Я выпил и вмиг опьянел. Хотел спросить, а где же сундук, не спросил, но еще больше смутился и еще больше опьянел. Я словно перенесся в те далекие годы.
— Тетя Шура… — сказал я. — Простите меня… однажды с одной девчонкой среди ночи поднял вас… мы случайно тогда познакомились в самолете… ей было негде переночевать…
— О чем ты говоришь? — тоненьким, словно придавленным голосом удивилась она. — Я и не помню. Да не было этого, чтобы ты ночью… с чужой девчонкой…
— Да было. Ты еще меня на сундук положила…
— Ты, наверное, путаешь. — Она развернула пальцами смятый платочек и утерла наконец слезы с лица. — Да разве ты мог свою Танечку… на какую-то лахудру…

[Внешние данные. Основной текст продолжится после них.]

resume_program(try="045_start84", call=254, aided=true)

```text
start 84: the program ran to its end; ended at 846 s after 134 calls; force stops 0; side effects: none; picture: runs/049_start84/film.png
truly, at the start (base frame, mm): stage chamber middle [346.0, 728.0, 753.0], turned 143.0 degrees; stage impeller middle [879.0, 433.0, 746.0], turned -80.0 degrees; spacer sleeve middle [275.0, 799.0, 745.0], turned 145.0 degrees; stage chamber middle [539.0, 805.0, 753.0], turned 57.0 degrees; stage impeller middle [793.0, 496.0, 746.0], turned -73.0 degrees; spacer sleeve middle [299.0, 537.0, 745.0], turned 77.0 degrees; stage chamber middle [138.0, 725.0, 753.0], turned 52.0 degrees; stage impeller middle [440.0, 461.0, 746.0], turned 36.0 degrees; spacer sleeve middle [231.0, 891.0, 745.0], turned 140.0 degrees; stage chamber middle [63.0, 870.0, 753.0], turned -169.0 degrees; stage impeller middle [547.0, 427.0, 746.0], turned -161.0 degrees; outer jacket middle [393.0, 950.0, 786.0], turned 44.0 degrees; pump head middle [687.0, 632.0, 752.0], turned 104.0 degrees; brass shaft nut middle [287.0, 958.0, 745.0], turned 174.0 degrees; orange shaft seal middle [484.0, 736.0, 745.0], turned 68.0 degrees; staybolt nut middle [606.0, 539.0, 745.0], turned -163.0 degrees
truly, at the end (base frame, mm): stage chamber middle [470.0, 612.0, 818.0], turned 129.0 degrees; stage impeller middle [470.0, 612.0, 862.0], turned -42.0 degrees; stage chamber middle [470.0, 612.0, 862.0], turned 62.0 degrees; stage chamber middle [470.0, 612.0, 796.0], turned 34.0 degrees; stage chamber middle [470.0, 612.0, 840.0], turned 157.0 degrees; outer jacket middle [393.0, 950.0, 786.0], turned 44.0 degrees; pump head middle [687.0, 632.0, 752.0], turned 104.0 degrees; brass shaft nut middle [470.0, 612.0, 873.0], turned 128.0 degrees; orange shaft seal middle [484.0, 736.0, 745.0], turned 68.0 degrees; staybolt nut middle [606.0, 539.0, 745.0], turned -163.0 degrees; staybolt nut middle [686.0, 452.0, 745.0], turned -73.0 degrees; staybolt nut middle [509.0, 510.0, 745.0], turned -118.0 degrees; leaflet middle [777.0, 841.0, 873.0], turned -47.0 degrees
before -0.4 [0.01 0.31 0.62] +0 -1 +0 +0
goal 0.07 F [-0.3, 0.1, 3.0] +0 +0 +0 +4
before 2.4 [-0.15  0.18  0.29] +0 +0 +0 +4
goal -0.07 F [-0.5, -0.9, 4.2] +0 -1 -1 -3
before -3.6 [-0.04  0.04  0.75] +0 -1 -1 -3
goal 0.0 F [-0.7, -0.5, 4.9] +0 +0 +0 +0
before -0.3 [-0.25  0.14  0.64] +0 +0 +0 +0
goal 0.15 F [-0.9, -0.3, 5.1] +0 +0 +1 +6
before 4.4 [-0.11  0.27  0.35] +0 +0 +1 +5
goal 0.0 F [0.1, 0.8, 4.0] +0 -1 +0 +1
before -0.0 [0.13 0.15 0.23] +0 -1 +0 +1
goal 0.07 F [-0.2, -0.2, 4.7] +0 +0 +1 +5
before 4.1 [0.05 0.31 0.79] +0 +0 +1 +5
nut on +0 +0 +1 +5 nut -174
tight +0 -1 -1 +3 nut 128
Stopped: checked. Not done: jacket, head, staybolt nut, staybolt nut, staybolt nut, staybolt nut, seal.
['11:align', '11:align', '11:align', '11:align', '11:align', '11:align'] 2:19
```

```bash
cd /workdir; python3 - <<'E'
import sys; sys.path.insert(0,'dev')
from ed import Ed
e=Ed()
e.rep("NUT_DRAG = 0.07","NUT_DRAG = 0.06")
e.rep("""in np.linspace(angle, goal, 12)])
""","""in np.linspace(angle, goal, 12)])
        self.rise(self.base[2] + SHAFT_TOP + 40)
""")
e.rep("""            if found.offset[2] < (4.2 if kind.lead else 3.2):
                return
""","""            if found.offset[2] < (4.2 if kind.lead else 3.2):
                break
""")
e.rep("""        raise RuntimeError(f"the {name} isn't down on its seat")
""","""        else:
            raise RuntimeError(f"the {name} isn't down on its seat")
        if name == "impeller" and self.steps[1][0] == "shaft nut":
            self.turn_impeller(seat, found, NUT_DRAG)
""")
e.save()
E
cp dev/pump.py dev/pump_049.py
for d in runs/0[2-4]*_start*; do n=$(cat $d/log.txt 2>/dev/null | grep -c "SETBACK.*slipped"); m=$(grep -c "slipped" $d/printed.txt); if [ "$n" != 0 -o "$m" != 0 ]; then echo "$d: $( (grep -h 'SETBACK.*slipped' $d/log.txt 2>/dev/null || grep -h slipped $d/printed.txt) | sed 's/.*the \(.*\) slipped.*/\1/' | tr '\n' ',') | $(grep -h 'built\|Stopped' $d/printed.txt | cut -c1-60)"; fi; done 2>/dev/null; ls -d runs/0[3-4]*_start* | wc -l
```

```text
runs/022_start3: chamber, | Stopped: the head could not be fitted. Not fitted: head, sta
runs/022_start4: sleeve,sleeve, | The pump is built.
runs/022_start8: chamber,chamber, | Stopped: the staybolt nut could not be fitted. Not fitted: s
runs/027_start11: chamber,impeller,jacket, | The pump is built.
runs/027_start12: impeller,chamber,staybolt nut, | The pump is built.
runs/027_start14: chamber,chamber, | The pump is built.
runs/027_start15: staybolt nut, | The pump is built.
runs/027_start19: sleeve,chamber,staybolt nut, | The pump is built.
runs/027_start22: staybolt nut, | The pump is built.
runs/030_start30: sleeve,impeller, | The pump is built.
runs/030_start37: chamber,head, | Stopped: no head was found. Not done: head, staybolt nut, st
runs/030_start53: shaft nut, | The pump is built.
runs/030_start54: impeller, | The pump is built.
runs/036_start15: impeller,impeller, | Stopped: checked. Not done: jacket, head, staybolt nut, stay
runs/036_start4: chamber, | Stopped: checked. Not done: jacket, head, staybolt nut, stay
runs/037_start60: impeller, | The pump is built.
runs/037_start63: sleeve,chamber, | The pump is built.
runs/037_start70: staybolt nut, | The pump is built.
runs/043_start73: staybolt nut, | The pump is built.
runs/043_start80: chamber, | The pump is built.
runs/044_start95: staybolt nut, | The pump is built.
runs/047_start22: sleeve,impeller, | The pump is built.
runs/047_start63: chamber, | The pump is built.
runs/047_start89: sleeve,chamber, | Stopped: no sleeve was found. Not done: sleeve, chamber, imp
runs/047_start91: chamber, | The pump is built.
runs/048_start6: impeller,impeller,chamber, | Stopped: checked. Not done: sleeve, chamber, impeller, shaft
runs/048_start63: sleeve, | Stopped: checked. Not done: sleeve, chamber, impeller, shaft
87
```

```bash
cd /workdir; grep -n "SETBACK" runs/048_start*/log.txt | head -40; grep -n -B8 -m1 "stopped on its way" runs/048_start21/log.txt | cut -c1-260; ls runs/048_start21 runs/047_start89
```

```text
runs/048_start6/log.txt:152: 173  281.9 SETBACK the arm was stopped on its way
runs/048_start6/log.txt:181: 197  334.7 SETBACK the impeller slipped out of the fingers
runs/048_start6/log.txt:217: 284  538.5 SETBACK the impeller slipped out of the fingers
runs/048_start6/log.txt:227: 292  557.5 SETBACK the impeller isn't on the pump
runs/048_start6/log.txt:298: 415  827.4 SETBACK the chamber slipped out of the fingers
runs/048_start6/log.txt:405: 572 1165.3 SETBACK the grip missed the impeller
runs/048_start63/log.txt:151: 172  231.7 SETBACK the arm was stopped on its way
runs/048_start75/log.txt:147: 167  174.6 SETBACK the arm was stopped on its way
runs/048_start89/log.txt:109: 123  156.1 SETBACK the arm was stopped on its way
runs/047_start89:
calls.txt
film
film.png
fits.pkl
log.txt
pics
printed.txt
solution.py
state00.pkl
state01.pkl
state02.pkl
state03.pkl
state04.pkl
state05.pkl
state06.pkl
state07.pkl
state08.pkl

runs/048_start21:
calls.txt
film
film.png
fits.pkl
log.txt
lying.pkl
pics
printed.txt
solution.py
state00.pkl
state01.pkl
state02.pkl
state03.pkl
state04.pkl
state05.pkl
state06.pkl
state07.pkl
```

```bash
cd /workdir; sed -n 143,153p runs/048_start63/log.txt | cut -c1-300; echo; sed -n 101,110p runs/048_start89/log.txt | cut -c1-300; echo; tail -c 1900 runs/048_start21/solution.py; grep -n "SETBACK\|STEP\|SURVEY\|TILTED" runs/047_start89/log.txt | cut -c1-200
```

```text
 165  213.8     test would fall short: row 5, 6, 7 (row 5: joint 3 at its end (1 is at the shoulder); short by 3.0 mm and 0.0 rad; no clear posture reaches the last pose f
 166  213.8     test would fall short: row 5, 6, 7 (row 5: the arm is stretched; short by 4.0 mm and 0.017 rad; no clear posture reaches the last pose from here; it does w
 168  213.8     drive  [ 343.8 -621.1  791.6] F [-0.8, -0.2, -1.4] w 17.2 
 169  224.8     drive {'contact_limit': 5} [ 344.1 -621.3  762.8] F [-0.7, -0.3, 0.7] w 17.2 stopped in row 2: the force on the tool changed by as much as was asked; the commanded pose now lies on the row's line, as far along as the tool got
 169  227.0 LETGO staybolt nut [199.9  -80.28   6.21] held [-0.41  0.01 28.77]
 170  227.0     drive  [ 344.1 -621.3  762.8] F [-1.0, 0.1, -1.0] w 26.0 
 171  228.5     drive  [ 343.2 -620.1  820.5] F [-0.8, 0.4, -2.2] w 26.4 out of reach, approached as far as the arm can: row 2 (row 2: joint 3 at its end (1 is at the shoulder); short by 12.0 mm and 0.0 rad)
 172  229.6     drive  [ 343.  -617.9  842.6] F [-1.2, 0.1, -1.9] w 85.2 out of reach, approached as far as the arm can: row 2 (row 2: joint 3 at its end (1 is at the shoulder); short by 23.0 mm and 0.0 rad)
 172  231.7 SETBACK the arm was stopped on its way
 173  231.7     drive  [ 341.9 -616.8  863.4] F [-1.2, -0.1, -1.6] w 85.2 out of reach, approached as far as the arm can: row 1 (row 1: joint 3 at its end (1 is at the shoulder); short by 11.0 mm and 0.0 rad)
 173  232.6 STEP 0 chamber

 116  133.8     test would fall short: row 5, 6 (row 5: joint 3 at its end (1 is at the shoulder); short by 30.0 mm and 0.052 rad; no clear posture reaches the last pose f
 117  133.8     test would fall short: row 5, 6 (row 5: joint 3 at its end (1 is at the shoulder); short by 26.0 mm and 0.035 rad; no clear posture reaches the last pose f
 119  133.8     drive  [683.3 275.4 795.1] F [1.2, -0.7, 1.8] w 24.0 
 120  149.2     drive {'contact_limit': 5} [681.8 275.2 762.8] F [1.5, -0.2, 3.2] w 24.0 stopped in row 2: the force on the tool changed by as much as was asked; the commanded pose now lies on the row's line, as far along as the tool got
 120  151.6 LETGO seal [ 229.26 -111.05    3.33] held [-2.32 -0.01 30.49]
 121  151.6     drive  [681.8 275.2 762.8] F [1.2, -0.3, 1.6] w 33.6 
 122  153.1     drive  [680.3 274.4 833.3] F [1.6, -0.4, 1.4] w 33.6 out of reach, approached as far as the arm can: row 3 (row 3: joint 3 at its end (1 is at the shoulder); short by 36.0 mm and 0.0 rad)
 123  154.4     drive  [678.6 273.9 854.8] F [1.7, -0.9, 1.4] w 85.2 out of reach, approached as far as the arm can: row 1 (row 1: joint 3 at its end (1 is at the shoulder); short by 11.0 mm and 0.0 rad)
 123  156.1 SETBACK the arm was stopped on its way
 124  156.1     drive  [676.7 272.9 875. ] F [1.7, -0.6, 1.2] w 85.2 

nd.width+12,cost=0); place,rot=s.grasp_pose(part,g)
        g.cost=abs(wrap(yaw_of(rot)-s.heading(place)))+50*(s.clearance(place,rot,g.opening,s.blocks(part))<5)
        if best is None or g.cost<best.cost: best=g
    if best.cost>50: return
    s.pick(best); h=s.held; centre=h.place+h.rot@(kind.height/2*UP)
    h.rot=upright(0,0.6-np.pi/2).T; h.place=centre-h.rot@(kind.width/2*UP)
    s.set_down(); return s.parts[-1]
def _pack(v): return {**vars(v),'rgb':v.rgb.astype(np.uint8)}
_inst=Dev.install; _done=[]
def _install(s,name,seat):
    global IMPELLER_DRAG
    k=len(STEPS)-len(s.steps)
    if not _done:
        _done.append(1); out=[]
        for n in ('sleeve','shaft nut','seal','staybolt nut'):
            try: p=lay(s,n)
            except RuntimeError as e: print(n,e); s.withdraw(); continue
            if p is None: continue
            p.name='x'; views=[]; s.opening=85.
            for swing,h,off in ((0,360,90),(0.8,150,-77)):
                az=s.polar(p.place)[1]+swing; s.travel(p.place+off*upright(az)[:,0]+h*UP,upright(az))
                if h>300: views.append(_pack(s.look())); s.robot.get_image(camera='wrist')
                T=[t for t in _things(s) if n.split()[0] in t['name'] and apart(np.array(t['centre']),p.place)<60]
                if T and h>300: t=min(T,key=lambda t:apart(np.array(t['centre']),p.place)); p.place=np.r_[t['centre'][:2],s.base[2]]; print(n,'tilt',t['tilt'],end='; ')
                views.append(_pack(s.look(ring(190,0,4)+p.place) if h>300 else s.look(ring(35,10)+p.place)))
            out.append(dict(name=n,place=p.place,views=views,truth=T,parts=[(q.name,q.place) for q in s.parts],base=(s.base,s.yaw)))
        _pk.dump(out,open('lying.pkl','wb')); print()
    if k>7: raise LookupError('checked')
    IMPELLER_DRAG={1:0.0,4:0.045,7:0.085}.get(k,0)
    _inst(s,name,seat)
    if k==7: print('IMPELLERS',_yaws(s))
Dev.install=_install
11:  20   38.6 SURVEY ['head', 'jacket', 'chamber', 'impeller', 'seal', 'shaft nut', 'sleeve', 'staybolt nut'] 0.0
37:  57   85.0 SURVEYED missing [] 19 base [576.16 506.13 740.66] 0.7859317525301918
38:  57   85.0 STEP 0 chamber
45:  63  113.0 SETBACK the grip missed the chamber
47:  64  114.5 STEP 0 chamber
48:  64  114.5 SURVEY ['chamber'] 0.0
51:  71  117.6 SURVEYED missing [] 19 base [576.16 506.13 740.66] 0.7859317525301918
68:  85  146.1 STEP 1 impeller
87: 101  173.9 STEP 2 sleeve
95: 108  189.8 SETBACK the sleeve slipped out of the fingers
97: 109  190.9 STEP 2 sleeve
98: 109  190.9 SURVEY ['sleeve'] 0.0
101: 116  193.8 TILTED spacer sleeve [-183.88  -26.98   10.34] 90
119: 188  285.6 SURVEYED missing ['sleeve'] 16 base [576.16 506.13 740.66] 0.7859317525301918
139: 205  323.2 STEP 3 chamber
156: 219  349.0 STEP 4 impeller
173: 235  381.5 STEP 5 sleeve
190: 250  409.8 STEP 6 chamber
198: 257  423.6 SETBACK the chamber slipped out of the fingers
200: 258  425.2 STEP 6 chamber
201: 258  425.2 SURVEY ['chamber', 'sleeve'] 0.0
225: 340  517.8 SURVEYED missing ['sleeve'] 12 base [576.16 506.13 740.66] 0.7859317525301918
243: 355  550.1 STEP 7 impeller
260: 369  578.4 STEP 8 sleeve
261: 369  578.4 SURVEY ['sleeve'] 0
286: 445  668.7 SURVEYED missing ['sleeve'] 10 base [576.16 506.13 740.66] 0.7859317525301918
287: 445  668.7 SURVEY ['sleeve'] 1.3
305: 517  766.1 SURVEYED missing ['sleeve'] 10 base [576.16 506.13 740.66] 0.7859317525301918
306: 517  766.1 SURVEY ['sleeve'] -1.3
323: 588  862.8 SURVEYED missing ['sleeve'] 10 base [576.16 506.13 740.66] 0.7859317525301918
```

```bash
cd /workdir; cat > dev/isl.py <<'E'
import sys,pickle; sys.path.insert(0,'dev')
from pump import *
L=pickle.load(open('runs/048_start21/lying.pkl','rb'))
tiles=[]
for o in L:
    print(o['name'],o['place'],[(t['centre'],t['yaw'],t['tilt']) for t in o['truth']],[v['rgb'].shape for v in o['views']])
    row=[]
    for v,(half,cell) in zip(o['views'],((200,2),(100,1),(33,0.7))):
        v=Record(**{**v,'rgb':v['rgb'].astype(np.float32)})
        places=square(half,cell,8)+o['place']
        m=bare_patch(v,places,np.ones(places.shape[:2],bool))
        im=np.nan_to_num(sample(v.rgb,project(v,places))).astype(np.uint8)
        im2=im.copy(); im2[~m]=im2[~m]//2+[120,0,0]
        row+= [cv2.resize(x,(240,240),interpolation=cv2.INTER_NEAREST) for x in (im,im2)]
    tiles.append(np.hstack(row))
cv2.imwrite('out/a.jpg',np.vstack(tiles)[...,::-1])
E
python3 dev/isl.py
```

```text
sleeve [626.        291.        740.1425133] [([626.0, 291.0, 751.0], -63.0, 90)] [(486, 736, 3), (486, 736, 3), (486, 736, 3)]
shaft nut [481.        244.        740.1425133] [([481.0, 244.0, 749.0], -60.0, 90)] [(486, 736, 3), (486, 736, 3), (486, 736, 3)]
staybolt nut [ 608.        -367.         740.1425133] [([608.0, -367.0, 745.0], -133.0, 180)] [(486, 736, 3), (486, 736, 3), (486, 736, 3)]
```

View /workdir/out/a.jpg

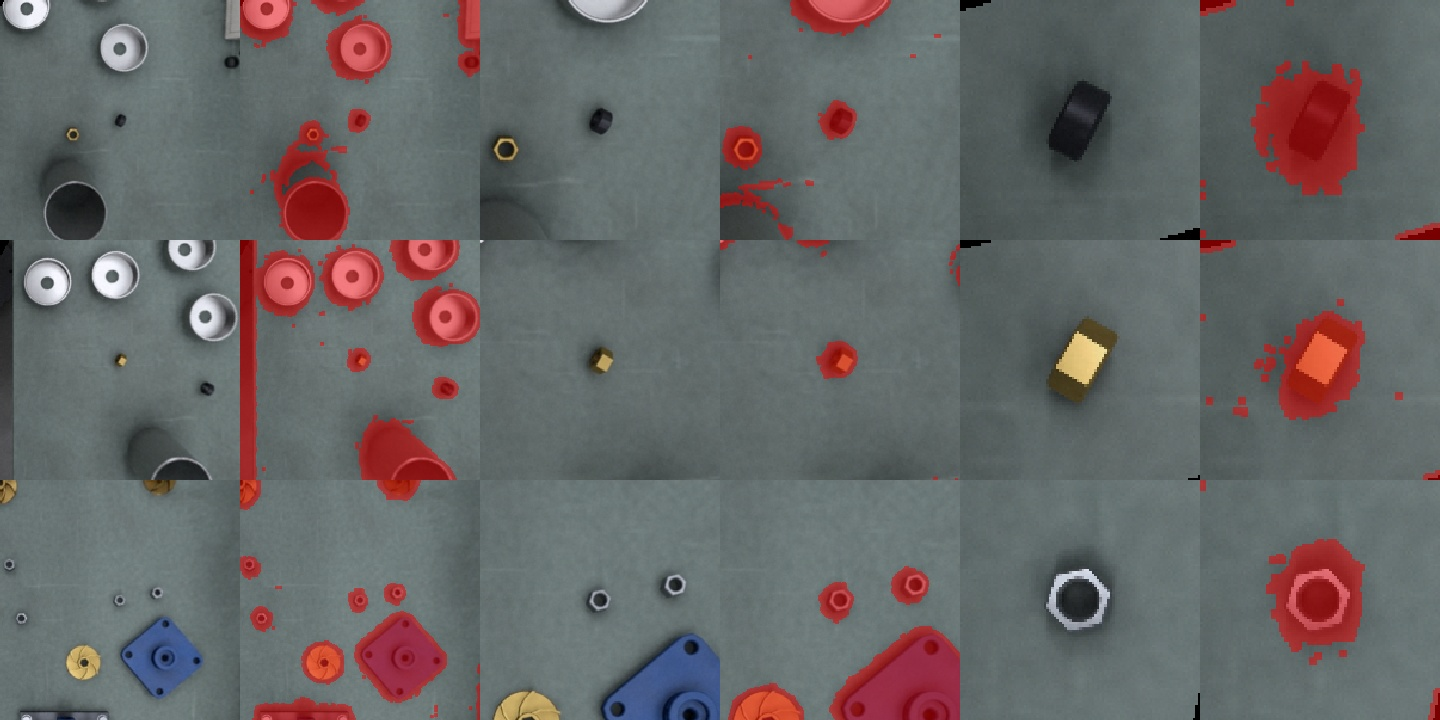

Да не на какую-то, мог я сказать, она красавица была… девушка странной, восточной красоты… Но не стал ничего объяснять. Впрочем, инсульт — болезнь разрушительная, баба Шура и вправду могла забыть.
— Я пойду? — сказал я, вставая.
— Если тебе не противно рядом со мной… ты уж вино-то допей… Мне приятное сделаешь.
Я пил, давясь пузырьками, шампанское возле больной старухи, а она лежа смотрела на меня и тихо плакала. Я никогда не забуду эту бутылку шампанского, этот граненый липкий стакан.
Зачем я пил? За что я тогда пил? Наверное, пил за здоровье этой замечательной женщины… за здоровье ее детей, моих старых друзей… за хрупкую красоту этого мира… пропивал свою глупую юность…
Как в ужасных фильмах, четко отмерял время дешевый будильник — он стоял рядом с кроватью, на полу. Зачем бабе Шуре будильник? Наверное, чтобы вовремя лекарства пить? Но никаких лекарств я рядом не вижу… только этот резиновый шар… и какие-то трубки…
Или это вечная привычка всю жизнь работавшей женщины?
Глядя на плачущую бабу Шуру, мне самому захотелось в эту минуту навзрыд расплакаться. Но в лице ее вновь мелькнуло что-то от прежней бабы Шуры… тень ее веселой улыбки, великой проницательности…
— Шалопай ты шалопай… А эта… хоть красивая была?
— Очень, — ответил я, глядя в пол.
— Конечно, жаль, — пробурчала баба Шура и добавила ну почти прежним своим, смешливым голосом: — Чего не бывает. Ладно, беги! Спасибо, что навестил.
Уже отрезвевший, я отошел к дверям.
— Если сынок позвонит, скажи… у меня все хорошо…
— Конечно.
И я вышел в красный мир закатного солнца. Стояла лютая жара. Говорят, планету ждет апокалипсис. Но, может быть, телевидение преувеличивает.